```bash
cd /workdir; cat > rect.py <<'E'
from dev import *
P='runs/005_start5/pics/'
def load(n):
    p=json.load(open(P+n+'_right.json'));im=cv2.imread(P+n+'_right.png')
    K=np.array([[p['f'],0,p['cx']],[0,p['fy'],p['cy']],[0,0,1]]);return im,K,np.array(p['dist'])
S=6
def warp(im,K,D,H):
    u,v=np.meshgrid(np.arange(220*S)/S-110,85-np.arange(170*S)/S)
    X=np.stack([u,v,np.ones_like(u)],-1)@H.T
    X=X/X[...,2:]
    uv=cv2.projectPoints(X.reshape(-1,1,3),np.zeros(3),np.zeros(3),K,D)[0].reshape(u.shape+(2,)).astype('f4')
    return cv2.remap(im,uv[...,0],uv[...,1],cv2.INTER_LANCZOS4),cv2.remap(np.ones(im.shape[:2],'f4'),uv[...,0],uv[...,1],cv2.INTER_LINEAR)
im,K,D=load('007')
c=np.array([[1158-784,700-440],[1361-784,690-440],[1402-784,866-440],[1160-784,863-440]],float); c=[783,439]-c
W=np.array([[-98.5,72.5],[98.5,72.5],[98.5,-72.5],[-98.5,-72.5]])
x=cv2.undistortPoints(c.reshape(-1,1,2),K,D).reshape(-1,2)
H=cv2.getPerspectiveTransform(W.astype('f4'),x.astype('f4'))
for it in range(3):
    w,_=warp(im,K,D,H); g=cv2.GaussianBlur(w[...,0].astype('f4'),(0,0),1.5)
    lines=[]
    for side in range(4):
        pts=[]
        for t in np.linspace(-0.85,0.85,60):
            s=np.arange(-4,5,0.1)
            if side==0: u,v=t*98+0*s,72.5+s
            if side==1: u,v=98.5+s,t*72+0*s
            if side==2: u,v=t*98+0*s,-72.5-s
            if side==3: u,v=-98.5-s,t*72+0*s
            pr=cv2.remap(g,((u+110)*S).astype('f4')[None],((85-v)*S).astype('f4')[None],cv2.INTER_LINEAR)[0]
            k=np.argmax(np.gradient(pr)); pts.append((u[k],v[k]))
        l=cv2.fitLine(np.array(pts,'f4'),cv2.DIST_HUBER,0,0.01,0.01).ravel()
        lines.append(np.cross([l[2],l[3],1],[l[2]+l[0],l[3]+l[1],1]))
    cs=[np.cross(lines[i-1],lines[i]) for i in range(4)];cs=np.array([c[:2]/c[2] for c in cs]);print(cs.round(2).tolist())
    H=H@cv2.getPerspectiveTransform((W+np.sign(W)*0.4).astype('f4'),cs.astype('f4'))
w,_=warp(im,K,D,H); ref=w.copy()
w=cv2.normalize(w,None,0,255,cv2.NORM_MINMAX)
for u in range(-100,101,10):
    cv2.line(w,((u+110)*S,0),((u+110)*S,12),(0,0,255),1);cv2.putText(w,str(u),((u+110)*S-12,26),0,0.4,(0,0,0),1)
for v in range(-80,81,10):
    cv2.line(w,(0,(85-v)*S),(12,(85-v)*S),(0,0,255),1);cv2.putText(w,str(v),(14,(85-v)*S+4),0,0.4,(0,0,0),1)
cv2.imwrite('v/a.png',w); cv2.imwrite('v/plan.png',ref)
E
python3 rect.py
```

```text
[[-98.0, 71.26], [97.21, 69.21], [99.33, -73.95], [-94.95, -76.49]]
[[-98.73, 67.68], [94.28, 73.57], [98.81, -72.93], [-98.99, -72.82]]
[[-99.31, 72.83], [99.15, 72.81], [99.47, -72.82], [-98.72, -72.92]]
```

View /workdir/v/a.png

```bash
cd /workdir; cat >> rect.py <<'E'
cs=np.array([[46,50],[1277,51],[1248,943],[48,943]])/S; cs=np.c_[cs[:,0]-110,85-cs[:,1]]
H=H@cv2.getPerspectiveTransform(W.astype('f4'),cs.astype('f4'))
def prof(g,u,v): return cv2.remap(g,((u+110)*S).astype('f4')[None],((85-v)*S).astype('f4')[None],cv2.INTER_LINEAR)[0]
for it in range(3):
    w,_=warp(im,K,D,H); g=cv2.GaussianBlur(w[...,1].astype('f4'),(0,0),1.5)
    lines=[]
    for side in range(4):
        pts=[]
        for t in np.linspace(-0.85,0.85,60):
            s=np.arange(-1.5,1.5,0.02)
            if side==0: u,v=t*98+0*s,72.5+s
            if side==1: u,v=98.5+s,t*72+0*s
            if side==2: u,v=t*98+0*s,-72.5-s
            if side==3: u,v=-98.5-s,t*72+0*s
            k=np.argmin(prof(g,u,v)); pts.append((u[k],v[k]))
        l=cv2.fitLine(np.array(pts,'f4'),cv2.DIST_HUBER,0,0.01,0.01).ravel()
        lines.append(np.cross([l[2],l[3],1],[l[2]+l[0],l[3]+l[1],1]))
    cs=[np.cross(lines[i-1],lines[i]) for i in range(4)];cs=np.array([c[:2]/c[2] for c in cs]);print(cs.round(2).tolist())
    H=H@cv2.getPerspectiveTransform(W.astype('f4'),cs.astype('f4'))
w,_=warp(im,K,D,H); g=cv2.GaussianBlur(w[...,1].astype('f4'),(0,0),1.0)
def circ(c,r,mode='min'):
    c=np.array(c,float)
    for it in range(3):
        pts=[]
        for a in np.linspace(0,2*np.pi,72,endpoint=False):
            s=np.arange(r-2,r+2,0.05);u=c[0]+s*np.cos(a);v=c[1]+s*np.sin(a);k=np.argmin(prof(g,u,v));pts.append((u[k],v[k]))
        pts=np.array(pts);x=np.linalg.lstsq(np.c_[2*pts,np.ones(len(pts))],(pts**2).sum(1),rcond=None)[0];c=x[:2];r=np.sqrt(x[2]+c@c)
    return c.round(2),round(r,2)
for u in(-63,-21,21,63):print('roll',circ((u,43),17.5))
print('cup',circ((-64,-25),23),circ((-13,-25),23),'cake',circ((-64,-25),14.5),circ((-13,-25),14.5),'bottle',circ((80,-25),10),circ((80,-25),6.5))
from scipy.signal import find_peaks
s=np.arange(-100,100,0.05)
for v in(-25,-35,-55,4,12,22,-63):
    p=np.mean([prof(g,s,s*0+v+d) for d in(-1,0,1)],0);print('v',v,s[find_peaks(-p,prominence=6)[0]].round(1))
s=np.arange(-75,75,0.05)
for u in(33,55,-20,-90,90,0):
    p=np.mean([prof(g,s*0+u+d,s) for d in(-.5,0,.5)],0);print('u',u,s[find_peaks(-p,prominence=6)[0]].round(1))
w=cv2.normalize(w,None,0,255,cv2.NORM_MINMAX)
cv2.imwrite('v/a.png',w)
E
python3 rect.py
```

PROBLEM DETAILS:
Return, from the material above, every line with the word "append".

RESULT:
            k=np.argmax(np.gradient(pr)); pts.append((u[k],v[k]))
        lines.append(np.cross([l[2],l[3],1],[l[2]+l[0],l[3]+l[1],1]))
            k=np.argmin(prof(g,u,v)); pts.append((u[k],v[k]))
        lines.append(np.cross([l[2],l[3],1],[l[2]+l[0],l[3]+l[1],1]))
            s=np.arange(r-2,r+2,0.05);u=c[0]+s*np.cos(a);v=c[1]+s*np.sin(a);k=np.argmin(prof(g,u,v));pts.append((u[k],v[k]))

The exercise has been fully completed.